Legality of intermittent work in Brazil

Published 12 September 2019 by Montgomery & Associados

On August 2019 the 4th Panel of the Brazilian Superior Labour Court (TST) dismissed the claim brought by a store assistant to have his intermittent employment agreement with a retail chain being declared “as an employment agreement for an indefinite term”, with the consequent payment of full salary for the entire period. This decision was issued in labour claim N. 10454-06.2018.5.03.0097.

The employee, in the labour claim, filed, applied for his intermittent hiring (“zero-hour contract”) to be declared null and void “for violating the employment regime, human dignity, commitment to professionalization and the minimum level of protection due to people who need to live from their work”.

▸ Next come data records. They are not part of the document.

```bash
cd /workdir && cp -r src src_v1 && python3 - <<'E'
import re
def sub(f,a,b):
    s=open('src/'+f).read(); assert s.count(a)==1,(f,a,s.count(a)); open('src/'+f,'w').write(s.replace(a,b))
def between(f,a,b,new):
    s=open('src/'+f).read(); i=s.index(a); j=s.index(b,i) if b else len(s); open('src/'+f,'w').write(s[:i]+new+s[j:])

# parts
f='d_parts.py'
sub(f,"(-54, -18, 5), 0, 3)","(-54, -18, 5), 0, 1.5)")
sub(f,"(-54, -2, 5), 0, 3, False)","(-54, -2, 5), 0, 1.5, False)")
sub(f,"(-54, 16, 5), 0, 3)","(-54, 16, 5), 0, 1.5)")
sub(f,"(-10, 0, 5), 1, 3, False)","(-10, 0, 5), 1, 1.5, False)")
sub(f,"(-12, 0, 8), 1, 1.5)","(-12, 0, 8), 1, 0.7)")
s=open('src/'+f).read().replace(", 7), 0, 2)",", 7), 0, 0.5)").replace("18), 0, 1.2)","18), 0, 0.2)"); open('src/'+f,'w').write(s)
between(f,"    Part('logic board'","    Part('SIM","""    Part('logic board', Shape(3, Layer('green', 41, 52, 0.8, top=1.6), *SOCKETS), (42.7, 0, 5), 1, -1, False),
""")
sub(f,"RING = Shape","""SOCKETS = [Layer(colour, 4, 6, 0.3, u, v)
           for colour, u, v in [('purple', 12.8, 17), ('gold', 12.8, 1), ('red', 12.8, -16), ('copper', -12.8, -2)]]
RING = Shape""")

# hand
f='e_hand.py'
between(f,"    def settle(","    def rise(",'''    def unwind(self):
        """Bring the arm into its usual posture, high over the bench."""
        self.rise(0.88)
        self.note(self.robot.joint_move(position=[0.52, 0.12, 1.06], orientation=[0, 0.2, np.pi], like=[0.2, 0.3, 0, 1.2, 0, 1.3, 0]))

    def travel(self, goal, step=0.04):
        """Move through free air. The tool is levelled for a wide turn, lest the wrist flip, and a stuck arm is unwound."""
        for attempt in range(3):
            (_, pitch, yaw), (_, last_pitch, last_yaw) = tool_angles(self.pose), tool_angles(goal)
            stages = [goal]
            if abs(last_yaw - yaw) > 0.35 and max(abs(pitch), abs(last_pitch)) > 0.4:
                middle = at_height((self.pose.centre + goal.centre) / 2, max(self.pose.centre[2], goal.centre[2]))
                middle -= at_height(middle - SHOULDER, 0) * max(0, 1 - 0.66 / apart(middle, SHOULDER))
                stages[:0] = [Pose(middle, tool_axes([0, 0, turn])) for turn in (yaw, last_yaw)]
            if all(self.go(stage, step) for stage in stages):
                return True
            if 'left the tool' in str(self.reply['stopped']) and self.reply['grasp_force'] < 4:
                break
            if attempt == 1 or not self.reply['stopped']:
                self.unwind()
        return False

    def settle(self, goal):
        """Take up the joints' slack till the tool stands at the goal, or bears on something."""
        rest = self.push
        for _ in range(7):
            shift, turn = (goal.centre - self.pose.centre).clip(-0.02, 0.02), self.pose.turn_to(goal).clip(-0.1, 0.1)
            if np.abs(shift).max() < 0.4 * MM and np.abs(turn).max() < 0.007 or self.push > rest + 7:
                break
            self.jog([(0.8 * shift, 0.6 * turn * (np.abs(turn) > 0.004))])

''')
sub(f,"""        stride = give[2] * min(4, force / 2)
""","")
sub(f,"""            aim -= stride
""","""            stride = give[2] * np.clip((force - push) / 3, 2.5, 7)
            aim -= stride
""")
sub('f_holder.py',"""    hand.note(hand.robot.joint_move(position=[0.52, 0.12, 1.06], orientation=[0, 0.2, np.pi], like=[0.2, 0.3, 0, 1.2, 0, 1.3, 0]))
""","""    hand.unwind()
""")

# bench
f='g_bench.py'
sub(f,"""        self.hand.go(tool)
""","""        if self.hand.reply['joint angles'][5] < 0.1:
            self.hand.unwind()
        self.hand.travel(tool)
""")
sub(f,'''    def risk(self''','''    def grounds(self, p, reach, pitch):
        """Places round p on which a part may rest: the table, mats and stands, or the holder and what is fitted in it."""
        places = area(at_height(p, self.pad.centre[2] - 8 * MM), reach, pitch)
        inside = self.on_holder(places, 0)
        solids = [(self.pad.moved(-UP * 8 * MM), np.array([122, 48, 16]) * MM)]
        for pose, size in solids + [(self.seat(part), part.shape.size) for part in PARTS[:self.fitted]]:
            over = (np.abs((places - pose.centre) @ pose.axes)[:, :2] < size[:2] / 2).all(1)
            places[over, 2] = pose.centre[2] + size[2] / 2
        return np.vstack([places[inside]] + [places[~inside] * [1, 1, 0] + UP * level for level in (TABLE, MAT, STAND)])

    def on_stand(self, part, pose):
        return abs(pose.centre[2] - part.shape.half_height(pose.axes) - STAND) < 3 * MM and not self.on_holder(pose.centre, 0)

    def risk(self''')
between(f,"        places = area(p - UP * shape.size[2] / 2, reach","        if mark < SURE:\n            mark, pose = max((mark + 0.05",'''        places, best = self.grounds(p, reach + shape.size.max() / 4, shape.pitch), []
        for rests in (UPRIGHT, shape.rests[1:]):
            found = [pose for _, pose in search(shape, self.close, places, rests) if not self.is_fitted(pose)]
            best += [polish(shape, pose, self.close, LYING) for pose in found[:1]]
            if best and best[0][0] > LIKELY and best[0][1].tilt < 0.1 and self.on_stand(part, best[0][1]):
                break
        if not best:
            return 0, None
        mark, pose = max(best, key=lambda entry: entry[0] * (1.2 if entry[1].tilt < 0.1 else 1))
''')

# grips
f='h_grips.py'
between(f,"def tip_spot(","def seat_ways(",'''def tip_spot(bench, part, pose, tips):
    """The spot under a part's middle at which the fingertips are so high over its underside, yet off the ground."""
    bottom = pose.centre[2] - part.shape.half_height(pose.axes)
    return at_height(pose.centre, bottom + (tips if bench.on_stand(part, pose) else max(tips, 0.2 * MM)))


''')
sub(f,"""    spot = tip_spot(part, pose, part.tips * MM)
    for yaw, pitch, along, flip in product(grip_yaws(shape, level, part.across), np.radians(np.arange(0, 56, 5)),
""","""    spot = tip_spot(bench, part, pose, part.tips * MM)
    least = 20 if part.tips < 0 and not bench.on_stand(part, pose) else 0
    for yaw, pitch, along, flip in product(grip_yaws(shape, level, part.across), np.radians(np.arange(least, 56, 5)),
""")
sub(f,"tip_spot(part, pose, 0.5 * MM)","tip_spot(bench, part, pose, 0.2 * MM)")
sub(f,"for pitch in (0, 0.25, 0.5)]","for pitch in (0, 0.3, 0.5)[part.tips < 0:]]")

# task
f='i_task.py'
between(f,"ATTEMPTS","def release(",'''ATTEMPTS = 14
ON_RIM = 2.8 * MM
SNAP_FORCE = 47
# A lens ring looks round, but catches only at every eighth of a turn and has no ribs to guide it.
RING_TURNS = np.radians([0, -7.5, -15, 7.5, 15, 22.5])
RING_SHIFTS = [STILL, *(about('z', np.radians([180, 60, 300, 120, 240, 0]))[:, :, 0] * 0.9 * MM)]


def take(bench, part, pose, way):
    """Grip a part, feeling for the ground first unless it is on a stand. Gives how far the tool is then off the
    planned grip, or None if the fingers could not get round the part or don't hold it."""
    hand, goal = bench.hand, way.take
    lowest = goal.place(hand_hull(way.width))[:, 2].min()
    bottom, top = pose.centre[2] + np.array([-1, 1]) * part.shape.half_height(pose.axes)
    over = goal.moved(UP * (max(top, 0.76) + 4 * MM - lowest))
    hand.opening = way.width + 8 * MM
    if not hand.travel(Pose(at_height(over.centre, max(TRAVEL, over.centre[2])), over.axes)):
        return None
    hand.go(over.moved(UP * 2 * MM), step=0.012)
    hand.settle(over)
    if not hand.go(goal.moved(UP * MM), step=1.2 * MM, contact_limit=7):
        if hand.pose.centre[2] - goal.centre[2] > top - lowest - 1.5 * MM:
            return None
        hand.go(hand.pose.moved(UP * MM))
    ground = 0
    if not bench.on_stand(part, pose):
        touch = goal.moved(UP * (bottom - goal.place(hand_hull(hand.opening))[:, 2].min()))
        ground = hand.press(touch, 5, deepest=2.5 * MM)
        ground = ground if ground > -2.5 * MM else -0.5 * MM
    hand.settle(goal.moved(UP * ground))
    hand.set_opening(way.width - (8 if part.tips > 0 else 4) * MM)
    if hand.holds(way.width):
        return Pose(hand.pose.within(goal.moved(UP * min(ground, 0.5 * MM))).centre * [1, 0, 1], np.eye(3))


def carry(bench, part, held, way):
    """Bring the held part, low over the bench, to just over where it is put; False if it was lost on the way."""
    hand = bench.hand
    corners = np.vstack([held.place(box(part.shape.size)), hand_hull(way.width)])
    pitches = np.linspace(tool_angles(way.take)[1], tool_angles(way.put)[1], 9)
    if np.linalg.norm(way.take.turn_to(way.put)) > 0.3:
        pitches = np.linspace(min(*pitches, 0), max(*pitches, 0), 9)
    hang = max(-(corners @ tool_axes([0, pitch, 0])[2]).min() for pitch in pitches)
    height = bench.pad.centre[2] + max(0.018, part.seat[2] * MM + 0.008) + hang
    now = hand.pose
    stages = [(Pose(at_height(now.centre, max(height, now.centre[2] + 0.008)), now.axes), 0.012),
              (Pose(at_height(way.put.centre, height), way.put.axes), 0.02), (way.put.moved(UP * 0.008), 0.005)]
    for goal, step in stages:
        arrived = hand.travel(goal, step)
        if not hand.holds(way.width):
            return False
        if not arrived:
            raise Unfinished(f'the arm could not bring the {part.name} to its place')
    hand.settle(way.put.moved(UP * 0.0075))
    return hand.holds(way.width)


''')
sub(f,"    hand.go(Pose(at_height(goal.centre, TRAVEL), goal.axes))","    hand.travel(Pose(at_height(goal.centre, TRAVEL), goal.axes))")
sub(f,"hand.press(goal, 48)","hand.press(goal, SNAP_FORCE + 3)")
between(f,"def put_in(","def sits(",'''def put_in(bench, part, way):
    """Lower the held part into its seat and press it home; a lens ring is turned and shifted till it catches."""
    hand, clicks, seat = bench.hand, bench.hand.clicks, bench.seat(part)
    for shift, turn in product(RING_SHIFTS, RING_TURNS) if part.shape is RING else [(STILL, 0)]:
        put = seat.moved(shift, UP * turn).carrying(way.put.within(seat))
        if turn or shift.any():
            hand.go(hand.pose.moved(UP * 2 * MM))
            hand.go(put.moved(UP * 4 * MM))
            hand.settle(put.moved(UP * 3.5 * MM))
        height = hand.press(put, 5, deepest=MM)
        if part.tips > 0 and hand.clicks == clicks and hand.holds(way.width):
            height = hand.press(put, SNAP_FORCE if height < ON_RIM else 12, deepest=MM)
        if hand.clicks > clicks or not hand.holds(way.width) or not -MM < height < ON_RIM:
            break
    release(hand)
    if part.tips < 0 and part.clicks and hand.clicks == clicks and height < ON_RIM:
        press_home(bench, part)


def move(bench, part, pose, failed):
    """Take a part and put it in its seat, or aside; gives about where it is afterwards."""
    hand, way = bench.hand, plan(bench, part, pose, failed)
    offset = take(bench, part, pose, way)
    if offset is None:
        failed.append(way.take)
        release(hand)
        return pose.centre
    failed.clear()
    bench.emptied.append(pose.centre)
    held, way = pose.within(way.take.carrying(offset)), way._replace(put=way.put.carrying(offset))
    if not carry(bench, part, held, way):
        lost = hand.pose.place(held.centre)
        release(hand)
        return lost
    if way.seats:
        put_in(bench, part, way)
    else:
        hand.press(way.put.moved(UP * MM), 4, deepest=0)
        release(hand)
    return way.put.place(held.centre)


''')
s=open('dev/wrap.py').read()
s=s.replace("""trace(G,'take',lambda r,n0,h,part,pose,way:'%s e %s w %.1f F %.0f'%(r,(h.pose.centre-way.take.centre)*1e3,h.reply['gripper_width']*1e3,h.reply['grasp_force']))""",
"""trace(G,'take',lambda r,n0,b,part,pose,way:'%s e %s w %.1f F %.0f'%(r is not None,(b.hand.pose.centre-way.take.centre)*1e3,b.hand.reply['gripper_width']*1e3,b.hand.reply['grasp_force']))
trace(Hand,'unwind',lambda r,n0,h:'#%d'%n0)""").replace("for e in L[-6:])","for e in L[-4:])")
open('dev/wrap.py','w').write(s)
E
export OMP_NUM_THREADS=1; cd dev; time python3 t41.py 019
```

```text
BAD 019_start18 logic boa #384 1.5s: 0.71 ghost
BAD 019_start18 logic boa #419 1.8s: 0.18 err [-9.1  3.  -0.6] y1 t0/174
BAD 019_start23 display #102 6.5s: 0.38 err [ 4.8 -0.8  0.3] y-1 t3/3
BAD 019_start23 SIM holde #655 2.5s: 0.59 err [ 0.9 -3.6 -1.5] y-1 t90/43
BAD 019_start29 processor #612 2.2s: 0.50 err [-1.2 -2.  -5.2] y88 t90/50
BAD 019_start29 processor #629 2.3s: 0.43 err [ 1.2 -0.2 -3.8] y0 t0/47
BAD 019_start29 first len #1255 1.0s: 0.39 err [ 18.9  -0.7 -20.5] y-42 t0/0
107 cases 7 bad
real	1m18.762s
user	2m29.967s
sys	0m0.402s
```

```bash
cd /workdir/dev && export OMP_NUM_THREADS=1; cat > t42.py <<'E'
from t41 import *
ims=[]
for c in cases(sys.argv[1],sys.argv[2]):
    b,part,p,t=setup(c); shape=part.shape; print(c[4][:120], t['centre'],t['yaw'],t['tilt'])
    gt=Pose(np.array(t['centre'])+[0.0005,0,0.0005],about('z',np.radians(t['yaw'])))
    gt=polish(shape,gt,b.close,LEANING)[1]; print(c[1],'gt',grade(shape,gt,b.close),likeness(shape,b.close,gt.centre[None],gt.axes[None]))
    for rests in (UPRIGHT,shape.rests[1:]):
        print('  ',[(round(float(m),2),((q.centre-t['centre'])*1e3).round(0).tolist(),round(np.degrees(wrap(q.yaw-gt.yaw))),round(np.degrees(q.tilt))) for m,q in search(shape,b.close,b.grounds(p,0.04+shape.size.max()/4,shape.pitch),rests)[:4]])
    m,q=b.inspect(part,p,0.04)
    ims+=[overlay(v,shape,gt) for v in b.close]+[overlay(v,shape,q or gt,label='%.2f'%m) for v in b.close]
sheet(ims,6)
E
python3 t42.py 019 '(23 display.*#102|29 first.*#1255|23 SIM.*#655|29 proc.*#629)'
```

The claim was initially rejected by the 4thLabour Court of Coronel Fabriciano/MG, since the type of hiring modality was within the parameters of the law, amended by the Labour Law Reform in November 2017, to expressly include the modality of an employment agreement under the intermittent regime. The Plaintiff filed an Ordinary Appeal before the Appellate Court, which was fully granted by the Regional Labour Court (TRT) of the 3rd Region (MG), which ordered the retail company to pay salary differences for the whole employment period based on the hourly rate multiplied by 220, corresponding to the full monthly workload, on the grounds that “it is not appropriate to use an intermittent contract for effective job position within the company”. The TRT of the 3rd Region also pointed out that, following the Labour Law Reform, the intermittent regime is indeed lawful, but that it should be applied only exceptionally, otherwise it would represent the precariousness of workers’ rights.

The defendant retail company filed a Review Appeal with the TST, and the Justice Rapporteur of the 4th Panel (Ives Gandra Filho) stated that, according to the parameters of the law, intermittent work can be conducted for any activity, except for airline crew, as long as duly observed the hourly wage for other non-intermittent workers of the company. In his opinion, the TRT has created parameters and limitations not contained in the Brazilian Consolidation of Labour Laws (CLT): “By contrasting the regional decision with the aforementioned legal commands, the noncompliance with the principle of legality could not be more evident.”

The panel unanimously granted the appeal to reinstate the first instance decision.

Thus, having to regard the conclusion of the highest labour court in the country, it can be concluded that the intermittent work, whether for small, medium or large companies, tends to spread and become more routine, given the legal certainty conferred by the recent TST decision. This decision may be also an indication of the acceptance by the TST of some of the significant legislative changes introduced by the Labour Law Reform into the legal system, as has already happened, for example, with working hour control by exception (and, therefore the validity of the collective bargaining) and the requirement of prior express authorization by the employee for the deduction of union dues­⁶.